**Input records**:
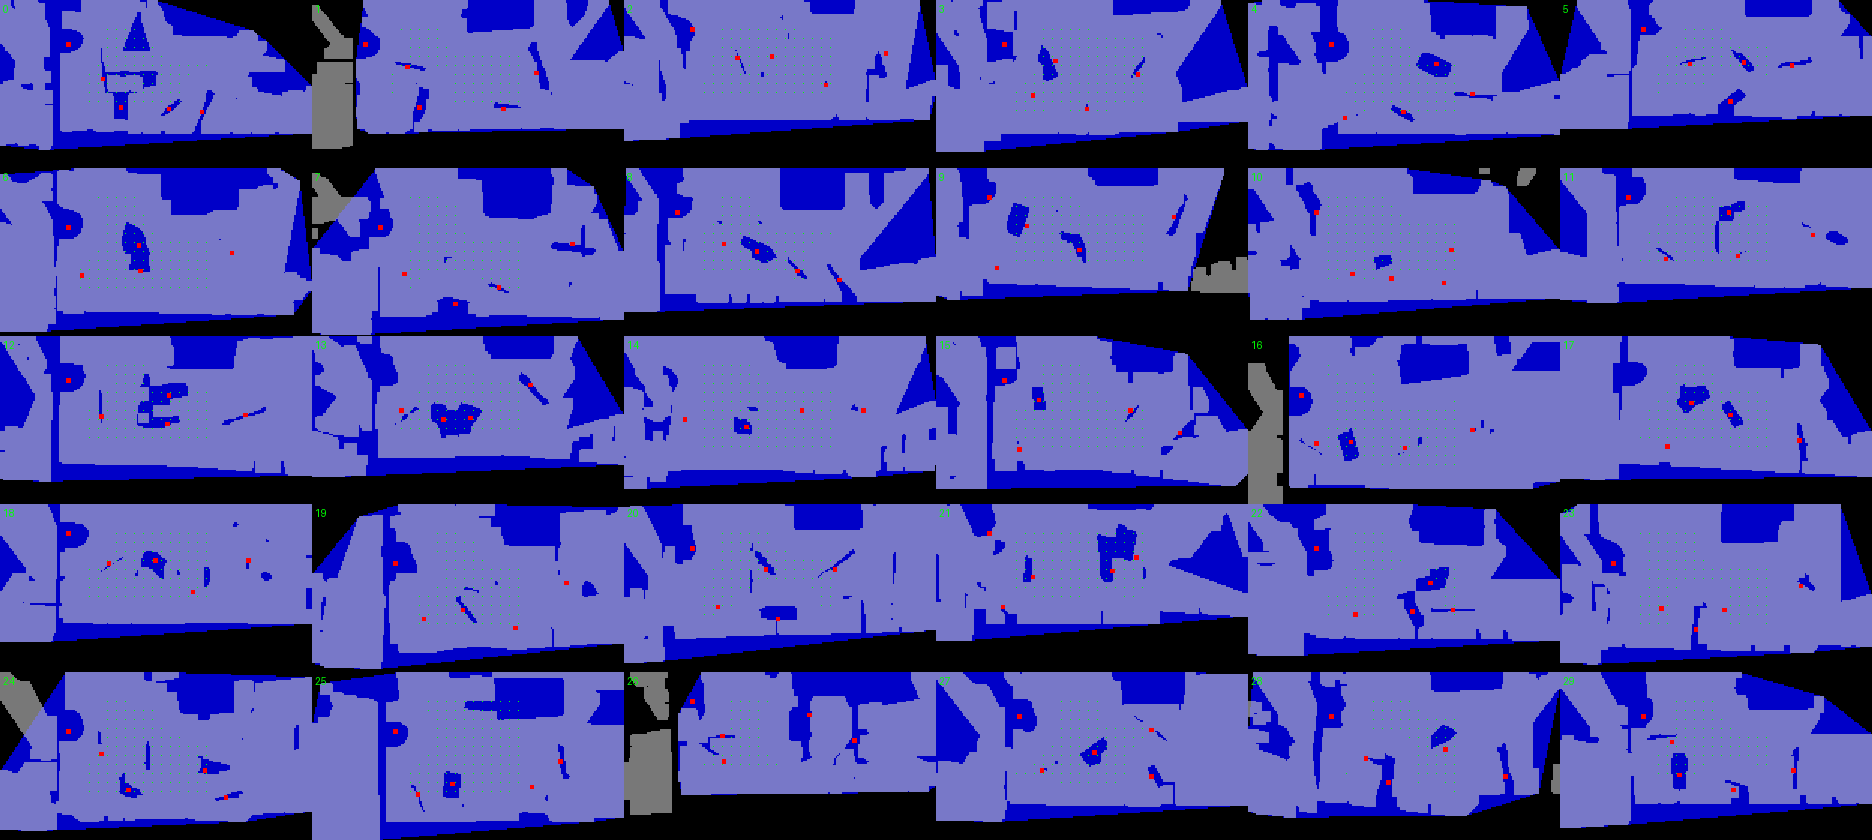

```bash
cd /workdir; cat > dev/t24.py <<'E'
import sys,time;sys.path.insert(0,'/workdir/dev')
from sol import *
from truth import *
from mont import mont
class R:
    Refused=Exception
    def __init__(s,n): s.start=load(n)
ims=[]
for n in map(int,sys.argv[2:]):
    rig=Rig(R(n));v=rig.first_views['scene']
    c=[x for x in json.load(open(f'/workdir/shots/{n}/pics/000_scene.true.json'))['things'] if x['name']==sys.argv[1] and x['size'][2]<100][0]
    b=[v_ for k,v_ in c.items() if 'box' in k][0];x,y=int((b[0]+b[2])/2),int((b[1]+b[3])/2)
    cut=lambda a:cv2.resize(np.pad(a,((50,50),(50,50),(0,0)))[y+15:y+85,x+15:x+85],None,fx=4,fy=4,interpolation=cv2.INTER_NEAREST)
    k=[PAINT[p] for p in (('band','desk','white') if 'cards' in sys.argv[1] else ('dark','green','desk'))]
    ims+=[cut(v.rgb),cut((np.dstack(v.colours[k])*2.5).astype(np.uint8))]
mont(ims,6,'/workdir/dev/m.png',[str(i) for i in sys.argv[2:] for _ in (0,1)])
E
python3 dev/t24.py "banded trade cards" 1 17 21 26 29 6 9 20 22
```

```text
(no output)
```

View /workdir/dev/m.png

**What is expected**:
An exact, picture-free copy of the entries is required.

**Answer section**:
```bash
cd /workdir; cat > dev/t24.py <<'E'
import sys,time;sys.path.insert(0,'/workdir/dev')
from sol import *
from truth import *
from mont import mont
class R:
    Refused=Exception
    def __init__(s,n): s.start=load(n)
ims=[]
for n in map(int,sys.argv[2:]):
    rig=Rig(R(n));v=rig.first_views['scene']
    c=[x for x in json.load(open(f'/workdir/shots/{n}/pics/000_scene.true.json'))['things'] if x['name']==sys.argv[1] and x['size'][2]<100][0]
    b=[v_ for k,v_ in c.items() if 'box' in k][0];x,y=int((b[0]+b[2])/2),int((b[1]+b[3])/2)
    cut=lambda a:cv2.resize(np.pad(a,((50,50),(50,50),(0,0)))[y+15:y+85,x+15:x+85],None,fx=4,fy=4,interpolation=cv2.INTER_NEAREST)
    k=[PAINT[p] for p in (('band','desk','white') if 'cards' in sys.argv[1] else ('dark','green','desk'))]
    ims+=[cut(v.rgb),cut((np.dstack(v.colours[k])*2.5).astype(np.uint8))]
mont(ims,6,'/workdir/dev/m.png',[str(i) for i in sys.argv[2:] for _ in (0,1)])
E
python3 dev/t24.py "banded trade cards" 1 17 21 26 29 6 9 20 22
```

```text
(no output)
```

View /workdir/dev/m.png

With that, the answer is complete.